I would then take a bit of an ice cube out of a freezer, and sit it on the counter next to some frozen piece of meat. In ten minutes I’d show them the water from the sliver of ice cube that already melted, and then knock the frozen meat off of the counter to get a good thud. Maybe even show them in an hour how only a small part of the outside is even remotely defrosted. No good, you see, because everything in an adult has to be working at once. We can’t magically make it unfreeze all at once. That is one dead adult we’re eating for dinner. (Bonus points if you’re a cannibal and you actually used a frozen adult for this).

Simple small thing, ok. Big complex thing, not ok.

It skips some details, but, it gets the job done.

Anonymous 0 Comments

it’s a function of limiting current technology. the concept is more or less simple, and we’ll get there. there was an ELI5 question the other day asking why freezer burn exists. similar reasoning, and avoiding that is key.

Anonymous 0 Comments

I’m assuming you’re talking about reanimation.

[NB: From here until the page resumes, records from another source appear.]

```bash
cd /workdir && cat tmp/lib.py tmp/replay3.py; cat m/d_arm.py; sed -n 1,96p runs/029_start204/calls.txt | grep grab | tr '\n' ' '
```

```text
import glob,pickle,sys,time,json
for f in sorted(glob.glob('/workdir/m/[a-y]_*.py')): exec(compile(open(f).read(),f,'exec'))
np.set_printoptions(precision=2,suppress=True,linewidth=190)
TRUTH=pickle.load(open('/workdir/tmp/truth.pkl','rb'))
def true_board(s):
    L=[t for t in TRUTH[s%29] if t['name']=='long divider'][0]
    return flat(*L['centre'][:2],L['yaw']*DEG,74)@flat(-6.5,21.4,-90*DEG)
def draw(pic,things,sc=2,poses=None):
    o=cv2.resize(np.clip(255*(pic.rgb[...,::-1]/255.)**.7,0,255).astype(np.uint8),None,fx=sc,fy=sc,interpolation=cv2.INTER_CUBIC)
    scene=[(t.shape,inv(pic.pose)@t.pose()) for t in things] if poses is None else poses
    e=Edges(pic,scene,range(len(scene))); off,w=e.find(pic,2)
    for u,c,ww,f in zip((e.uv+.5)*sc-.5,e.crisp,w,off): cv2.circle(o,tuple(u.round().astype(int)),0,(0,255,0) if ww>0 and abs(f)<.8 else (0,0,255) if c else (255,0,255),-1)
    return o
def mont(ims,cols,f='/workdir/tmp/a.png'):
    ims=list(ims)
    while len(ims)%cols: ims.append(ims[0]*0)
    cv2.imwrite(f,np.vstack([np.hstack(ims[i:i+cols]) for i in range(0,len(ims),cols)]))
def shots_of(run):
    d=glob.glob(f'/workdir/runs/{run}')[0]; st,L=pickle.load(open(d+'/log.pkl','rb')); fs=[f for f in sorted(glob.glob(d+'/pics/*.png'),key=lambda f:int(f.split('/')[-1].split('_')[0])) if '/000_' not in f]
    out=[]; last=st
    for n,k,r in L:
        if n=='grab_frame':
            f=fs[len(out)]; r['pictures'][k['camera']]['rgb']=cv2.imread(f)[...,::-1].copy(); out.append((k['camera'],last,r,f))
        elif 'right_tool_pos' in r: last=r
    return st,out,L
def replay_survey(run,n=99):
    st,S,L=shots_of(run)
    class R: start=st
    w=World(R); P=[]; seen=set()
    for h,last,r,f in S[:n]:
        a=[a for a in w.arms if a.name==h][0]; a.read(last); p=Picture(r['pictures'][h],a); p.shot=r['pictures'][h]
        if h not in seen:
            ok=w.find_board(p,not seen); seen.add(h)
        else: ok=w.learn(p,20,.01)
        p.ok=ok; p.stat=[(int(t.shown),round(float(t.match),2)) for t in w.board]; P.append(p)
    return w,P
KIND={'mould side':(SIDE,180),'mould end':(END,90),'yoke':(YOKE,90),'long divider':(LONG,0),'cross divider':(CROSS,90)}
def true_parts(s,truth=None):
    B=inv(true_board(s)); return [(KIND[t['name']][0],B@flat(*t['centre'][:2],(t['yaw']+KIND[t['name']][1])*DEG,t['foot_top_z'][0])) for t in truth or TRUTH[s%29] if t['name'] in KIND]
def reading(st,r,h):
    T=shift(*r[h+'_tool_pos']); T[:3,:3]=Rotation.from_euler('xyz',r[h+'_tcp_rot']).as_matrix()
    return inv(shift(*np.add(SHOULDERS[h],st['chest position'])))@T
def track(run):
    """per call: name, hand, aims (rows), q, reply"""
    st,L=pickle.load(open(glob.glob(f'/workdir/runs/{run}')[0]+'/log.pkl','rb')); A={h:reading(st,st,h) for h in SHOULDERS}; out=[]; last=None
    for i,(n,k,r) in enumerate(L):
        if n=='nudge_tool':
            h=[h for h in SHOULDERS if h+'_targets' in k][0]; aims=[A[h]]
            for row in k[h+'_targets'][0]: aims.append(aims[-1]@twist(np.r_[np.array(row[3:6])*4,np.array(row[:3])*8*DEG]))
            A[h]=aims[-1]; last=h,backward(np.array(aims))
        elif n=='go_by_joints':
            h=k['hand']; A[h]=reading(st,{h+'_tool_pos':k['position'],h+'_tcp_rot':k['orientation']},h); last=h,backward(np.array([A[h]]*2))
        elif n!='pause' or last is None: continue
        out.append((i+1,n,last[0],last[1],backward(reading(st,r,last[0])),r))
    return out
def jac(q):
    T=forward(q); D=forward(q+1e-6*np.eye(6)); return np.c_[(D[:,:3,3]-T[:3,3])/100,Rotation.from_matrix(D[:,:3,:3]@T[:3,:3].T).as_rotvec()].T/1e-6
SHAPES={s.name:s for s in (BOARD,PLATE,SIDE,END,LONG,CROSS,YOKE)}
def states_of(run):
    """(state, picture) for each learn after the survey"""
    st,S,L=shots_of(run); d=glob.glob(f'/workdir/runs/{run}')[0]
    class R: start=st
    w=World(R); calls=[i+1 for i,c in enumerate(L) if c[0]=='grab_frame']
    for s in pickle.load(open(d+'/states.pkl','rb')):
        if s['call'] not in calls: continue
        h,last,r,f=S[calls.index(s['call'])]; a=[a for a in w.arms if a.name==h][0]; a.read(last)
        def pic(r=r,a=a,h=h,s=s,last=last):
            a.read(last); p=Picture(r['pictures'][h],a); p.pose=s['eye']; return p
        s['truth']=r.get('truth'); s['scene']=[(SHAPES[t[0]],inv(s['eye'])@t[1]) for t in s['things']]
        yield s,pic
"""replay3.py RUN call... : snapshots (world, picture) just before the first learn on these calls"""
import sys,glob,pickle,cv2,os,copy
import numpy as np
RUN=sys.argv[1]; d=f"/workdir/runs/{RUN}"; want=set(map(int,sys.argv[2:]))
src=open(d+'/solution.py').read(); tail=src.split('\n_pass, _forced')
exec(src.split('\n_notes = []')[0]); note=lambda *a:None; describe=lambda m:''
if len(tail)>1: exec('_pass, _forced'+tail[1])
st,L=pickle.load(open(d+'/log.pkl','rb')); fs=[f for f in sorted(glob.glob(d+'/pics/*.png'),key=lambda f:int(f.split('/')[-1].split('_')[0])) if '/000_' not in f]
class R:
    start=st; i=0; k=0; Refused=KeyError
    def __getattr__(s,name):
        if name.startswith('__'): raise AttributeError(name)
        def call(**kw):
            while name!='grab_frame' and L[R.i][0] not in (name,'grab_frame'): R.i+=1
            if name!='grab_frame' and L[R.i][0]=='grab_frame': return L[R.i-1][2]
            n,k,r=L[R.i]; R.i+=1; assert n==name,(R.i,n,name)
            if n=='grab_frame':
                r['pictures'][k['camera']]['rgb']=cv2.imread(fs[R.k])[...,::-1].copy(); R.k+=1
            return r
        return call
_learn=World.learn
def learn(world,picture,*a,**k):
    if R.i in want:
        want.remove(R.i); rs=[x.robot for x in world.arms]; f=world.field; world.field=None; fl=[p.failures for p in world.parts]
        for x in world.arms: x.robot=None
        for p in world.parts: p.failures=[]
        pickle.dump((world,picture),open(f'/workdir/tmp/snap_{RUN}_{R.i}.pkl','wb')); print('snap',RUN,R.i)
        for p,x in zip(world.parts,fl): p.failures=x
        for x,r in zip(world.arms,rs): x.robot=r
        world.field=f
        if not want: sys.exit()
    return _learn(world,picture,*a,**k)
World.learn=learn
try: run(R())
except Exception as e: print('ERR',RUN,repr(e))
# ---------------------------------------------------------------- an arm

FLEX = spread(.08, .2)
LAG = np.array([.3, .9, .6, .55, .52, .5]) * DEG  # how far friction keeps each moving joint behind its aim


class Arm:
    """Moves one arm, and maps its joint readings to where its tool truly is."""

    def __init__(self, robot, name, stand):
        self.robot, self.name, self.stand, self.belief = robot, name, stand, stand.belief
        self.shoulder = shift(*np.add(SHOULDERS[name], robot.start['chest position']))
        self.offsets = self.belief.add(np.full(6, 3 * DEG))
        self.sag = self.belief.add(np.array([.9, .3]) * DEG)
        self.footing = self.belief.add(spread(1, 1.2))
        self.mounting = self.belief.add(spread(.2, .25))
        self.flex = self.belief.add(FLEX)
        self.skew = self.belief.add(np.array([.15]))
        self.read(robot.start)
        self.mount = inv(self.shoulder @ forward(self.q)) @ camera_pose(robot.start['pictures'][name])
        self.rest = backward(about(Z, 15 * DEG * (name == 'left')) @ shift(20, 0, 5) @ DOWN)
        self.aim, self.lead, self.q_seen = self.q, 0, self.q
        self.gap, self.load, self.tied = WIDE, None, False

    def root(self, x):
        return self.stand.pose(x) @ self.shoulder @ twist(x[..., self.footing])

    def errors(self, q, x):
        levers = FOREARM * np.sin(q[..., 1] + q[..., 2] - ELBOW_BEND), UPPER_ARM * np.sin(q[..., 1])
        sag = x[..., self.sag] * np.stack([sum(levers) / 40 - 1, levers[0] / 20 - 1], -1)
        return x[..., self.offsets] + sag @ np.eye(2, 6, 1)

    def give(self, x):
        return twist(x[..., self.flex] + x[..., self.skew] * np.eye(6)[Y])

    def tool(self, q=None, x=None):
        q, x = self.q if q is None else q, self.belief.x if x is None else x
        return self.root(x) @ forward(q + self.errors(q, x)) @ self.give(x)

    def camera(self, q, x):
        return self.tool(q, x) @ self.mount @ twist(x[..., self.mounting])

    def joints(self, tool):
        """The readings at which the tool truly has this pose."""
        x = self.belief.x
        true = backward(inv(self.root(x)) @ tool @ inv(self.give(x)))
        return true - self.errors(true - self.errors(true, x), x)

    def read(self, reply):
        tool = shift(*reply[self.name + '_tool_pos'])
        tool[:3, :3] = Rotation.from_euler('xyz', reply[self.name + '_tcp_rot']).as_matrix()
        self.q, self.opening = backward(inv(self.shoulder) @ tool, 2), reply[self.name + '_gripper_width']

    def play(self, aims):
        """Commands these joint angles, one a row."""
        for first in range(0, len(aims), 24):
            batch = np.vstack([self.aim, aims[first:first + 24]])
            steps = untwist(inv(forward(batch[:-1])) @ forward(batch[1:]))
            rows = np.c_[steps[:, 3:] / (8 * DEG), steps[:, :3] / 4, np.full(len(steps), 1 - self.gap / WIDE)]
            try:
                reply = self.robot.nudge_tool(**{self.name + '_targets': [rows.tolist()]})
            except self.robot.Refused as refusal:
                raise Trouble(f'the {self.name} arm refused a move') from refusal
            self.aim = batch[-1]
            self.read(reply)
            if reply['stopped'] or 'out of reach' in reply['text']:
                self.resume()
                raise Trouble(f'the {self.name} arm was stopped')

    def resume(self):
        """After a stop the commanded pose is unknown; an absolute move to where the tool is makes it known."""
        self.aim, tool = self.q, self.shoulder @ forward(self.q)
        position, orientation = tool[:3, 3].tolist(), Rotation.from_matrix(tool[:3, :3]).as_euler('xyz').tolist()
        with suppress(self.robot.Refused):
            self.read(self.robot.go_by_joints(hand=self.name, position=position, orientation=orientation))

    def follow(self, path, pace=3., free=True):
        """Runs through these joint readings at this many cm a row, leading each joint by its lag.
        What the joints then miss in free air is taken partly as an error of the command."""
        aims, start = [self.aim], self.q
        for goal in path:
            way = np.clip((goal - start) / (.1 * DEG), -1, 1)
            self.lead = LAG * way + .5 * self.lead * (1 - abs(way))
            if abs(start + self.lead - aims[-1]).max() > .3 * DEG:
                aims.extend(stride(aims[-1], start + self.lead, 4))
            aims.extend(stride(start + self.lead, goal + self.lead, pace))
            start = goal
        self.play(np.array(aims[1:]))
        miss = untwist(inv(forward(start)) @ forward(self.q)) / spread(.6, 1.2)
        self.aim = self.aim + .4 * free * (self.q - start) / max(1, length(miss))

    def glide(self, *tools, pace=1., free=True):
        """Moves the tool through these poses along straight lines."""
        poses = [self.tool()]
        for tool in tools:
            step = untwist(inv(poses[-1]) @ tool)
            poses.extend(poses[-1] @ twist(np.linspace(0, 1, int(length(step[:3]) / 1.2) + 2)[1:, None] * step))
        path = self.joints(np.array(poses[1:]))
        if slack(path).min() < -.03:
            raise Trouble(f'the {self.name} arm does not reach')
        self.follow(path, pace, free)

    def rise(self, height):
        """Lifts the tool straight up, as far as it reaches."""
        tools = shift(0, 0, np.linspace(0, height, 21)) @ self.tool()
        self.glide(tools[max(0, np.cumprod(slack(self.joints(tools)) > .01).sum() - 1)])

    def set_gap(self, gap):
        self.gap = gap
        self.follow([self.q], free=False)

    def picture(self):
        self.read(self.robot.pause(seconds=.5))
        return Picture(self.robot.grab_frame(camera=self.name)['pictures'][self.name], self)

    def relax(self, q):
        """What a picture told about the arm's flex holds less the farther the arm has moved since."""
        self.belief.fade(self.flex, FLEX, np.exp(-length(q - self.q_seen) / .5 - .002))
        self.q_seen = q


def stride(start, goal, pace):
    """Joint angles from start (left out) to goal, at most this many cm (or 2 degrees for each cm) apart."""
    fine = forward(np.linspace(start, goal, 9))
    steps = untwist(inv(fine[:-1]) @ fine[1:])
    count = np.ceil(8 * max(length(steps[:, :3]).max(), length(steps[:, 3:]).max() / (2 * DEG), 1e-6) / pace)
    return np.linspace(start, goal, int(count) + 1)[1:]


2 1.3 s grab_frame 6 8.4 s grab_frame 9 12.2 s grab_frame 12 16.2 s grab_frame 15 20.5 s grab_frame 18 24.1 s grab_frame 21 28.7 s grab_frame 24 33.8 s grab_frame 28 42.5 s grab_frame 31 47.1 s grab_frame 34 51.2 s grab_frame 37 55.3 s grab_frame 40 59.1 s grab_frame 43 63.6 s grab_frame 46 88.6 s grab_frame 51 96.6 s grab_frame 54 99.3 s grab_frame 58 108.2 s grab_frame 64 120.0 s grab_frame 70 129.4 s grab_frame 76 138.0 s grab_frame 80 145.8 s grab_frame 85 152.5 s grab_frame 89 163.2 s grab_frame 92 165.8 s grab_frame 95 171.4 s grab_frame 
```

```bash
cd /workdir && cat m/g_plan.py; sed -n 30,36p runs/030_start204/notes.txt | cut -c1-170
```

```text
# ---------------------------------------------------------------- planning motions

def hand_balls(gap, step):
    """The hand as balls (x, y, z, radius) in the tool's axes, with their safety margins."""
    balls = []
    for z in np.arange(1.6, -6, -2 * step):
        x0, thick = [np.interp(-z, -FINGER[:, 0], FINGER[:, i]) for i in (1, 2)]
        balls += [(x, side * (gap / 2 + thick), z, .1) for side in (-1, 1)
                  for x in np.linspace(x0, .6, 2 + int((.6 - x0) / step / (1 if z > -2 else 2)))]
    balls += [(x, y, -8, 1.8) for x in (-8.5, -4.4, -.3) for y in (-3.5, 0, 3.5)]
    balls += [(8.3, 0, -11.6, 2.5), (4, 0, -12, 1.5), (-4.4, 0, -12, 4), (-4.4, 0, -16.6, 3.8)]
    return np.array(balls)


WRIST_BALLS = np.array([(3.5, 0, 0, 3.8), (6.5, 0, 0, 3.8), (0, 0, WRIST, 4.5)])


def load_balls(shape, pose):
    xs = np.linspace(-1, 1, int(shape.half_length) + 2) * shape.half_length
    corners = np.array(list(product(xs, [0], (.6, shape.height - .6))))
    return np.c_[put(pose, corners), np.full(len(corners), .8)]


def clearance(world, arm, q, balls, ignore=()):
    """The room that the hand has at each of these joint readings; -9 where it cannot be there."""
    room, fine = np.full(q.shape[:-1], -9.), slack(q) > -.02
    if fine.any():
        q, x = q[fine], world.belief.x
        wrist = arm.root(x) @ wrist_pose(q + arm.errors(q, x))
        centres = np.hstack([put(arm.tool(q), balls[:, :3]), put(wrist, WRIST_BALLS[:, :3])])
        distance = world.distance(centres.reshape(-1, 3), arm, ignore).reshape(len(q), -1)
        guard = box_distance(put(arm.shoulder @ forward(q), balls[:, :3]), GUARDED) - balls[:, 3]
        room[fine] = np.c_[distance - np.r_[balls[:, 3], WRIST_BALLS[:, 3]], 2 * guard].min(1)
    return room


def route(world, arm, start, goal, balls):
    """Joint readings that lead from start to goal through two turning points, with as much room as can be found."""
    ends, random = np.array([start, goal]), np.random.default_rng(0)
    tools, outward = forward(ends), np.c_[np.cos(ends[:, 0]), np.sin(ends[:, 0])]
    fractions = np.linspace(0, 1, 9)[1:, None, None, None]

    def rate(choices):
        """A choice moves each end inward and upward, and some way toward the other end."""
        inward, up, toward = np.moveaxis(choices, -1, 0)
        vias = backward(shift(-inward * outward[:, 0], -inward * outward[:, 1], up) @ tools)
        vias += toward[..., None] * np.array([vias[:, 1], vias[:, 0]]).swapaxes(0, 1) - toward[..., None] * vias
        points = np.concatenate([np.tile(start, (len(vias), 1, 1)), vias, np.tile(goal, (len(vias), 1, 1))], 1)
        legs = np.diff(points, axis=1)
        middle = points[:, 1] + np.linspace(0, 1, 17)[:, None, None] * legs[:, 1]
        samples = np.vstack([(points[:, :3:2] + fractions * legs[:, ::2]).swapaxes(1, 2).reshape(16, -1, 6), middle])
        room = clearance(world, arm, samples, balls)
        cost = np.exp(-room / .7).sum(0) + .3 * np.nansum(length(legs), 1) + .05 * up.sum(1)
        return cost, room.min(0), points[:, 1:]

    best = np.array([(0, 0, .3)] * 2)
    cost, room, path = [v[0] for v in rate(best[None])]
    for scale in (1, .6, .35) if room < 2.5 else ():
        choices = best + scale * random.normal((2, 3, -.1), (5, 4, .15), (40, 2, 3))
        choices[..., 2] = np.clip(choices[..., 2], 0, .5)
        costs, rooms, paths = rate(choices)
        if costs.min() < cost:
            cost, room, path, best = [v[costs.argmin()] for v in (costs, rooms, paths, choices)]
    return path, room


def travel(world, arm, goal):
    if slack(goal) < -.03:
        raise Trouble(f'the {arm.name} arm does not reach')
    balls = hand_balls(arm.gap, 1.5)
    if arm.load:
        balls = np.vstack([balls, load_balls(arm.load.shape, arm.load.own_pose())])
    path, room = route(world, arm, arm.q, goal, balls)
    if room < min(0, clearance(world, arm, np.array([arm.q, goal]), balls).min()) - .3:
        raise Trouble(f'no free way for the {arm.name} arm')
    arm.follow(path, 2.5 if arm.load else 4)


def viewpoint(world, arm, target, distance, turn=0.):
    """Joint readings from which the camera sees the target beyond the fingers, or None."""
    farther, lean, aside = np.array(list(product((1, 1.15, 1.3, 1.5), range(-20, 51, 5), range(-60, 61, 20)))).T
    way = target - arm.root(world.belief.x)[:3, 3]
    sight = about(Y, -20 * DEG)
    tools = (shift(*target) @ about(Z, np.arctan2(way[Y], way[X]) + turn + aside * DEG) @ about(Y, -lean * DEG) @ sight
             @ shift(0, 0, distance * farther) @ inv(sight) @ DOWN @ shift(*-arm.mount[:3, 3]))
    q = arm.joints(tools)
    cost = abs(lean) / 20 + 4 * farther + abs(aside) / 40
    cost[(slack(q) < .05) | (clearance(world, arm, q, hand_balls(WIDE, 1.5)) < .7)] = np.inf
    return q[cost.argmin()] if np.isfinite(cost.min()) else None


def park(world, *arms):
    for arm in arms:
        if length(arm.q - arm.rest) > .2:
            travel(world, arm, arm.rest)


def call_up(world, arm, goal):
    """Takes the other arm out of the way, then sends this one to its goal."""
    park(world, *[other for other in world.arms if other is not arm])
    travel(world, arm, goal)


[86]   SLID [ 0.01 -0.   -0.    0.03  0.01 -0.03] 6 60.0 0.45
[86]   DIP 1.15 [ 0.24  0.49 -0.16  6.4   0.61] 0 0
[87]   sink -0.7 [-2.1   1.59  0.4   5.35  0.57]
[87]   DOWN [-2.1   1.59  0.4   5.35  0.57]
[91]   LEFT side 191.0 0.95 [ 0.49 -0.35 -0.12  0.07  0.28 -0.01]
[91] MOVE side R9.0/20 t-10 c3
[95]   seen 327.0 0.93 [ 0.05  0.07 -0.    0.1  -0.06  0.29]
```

Tom Scott recently published a very interesting video, where he interviewed a scientist tangentially involved in the invention of the microwave, he was using it to experiment on reanimating mice. The short answer to your question, is that they were only able to get it to work for small things – it worked for some of the mice, but for larger creatures it doesn’t work well, and that goes for both the reanimation process and also for the freezing process.

Anonymous 0 Comments

The bigger a living organism is, the harder it is to freeze it quickly enough to not permanently damage it.

This is because, generally speaking, you can only cool the surface of something, but you have to cool its whole volume.

If you have something that you can freeze and you make it twice as big, the new, bigger thing has ~8x the amount of material to cool, but only ~4x the surface area to cool it with. So it’s effectively twice as hard to cool down.

This just gets worse and worse as you get bigger and bigger. Freezing an embryo is thousands of times easier than freezing a grown adult. There were experiments decades ago where hamsters were frozen and revived, but that’s about as large as can be done with living things on Earth.